ぴたりと決まった音が安定して伸び、正確で整った和声が隙のない絶対的な雰囲気を醸し出す。半面、長い歴史のある楽器にしては人や生物の息遣いを感じにくい機械的な音色。それゆえ人間離れして神々しい。だから苦手な人も少なくないだろう。パイプオルガンの話だ。
中四国地方の公共ホールで唯一パイプオルガンがある松江市のプラバホールで、1986年の開館以来初のオーバーホールが進んでいる。分解、修理の記事を読み、あまりオルガン演奏を聴いていなかったことに気付いた。

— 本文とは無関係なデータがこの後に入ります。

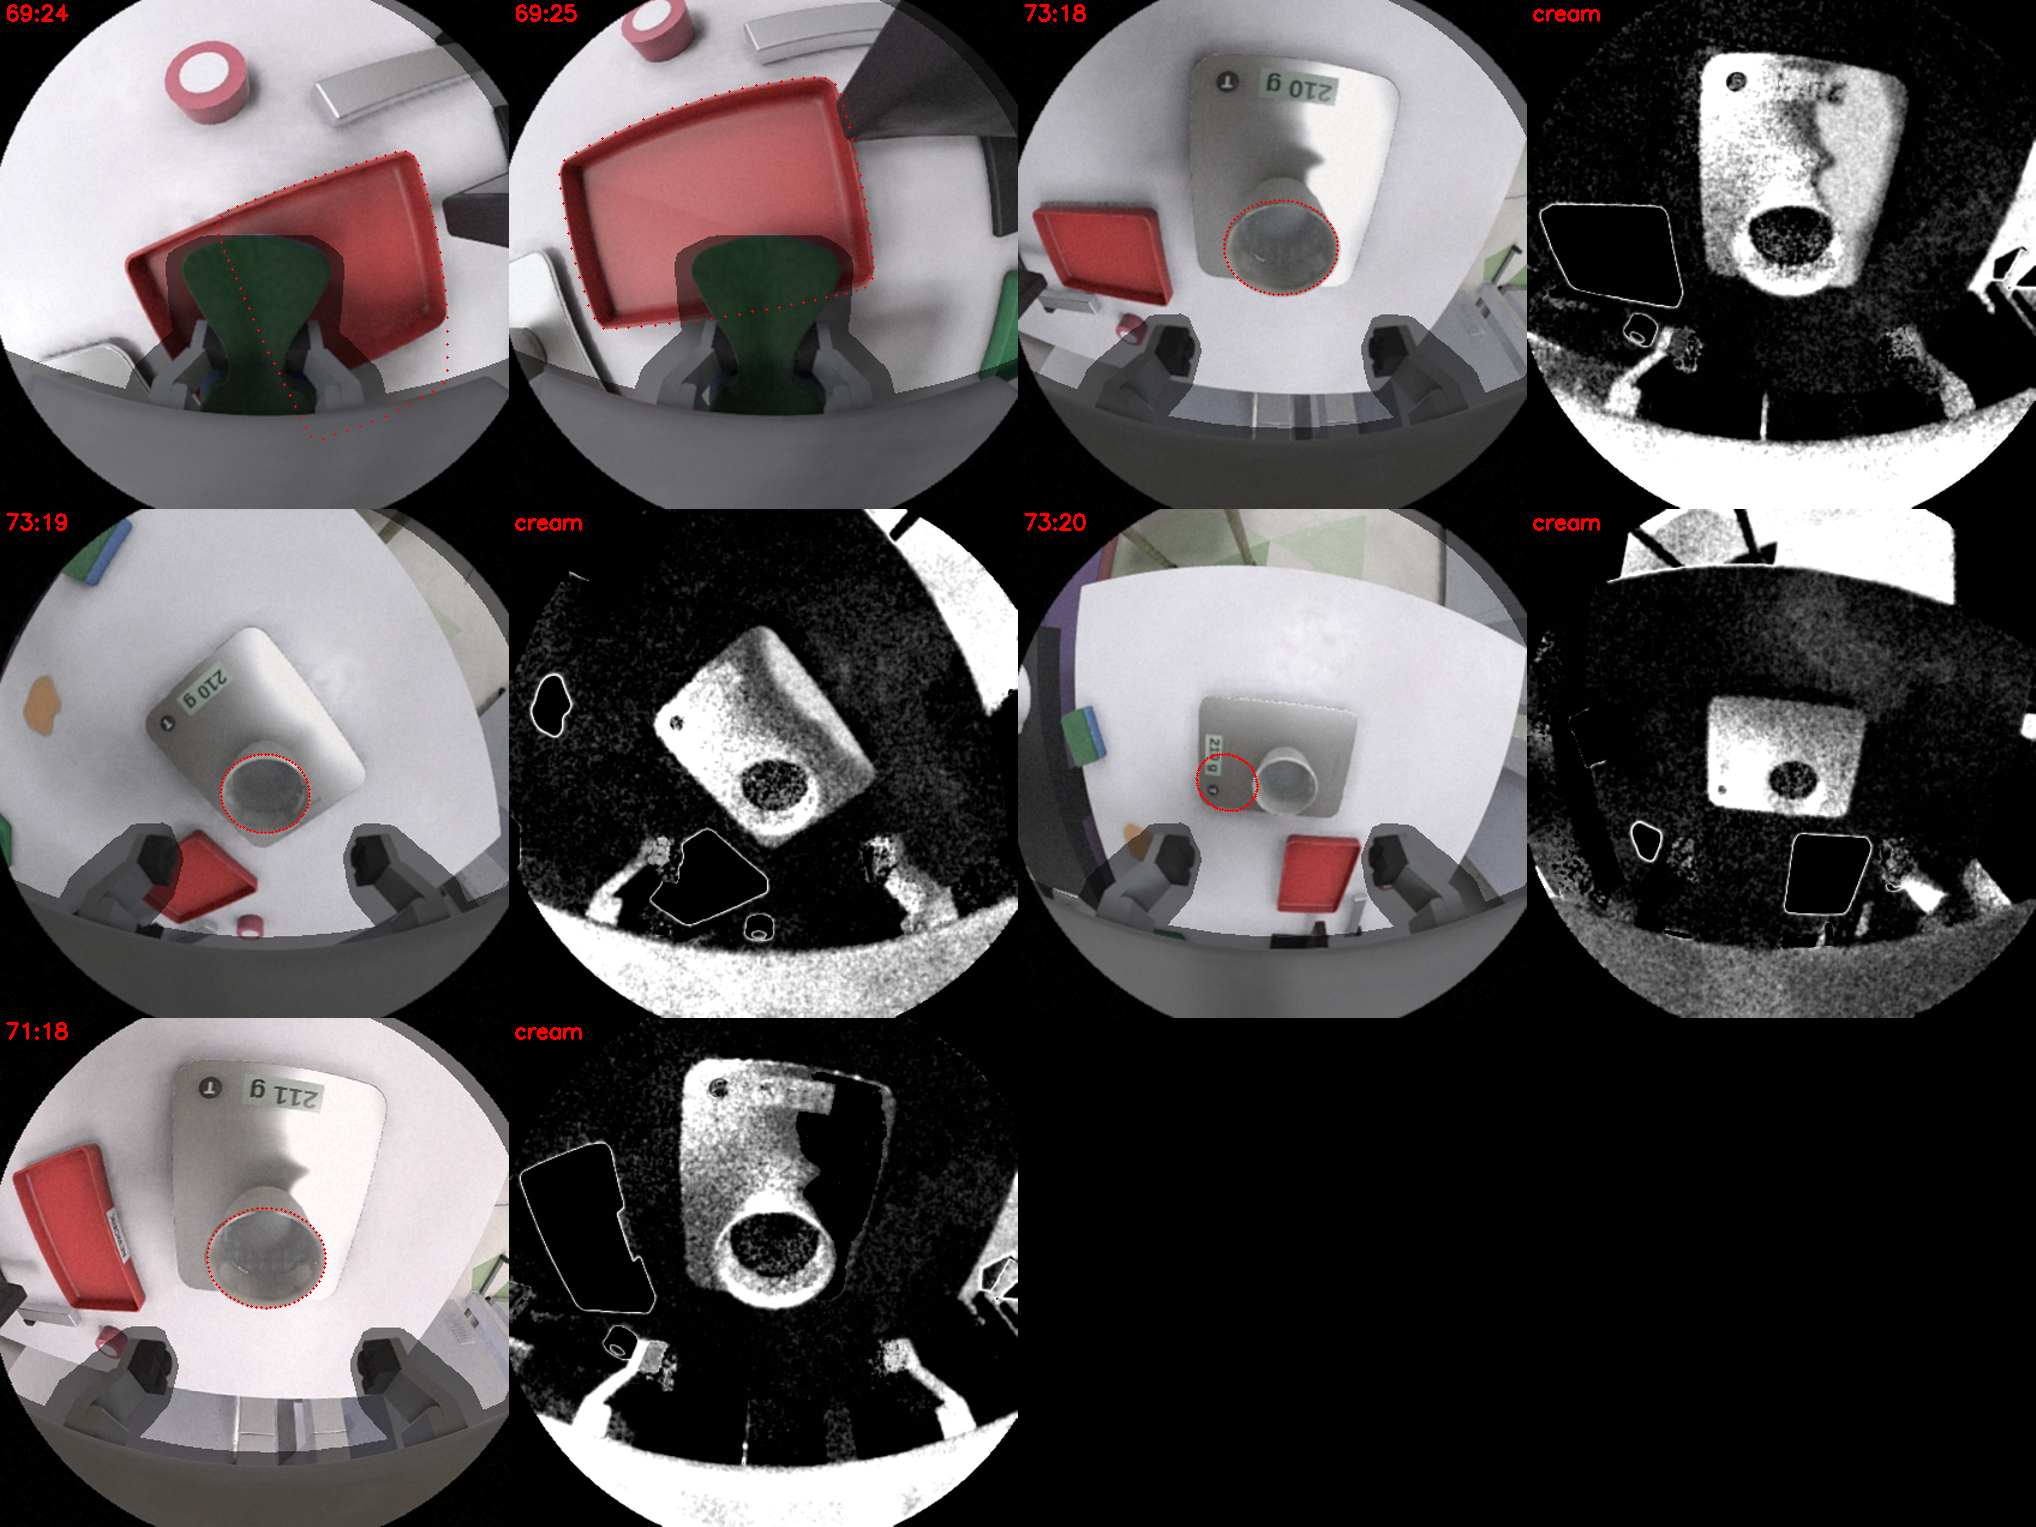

改めてパイプオルガンを効果的に使ったクラシックの名曲を聴いてみた。フランスのサン・サーンス作曲『交響曲第3番・オルガン付き』。管弦楽の響きが続く中で最後の最後に突如、あの音色が現れる。存在感と異質性で場の空気が一変しフィナーレへ至る。心に残る曲だが、パイプオルガンが必要な編成とあって実際の演奏機会はあまり多くない。
プラバホールが完成した80年代は、全国的に市民ホールや美術館の建設が進み、好調な経済に加え「文化大国」と思われたい気概もあった。パイプオルガンもその産物で、是非はともかく貴重な個性と遺産だ。
オーバーホールに伴ってパイプを追加し、音色の組み合わせも増える。どんな曲を聴けるのか楽しみで、プラバでも演奏実績のある『オルガン付き』は、音楽ファンとしてはぜひ生で。難曲そうだが…。(板)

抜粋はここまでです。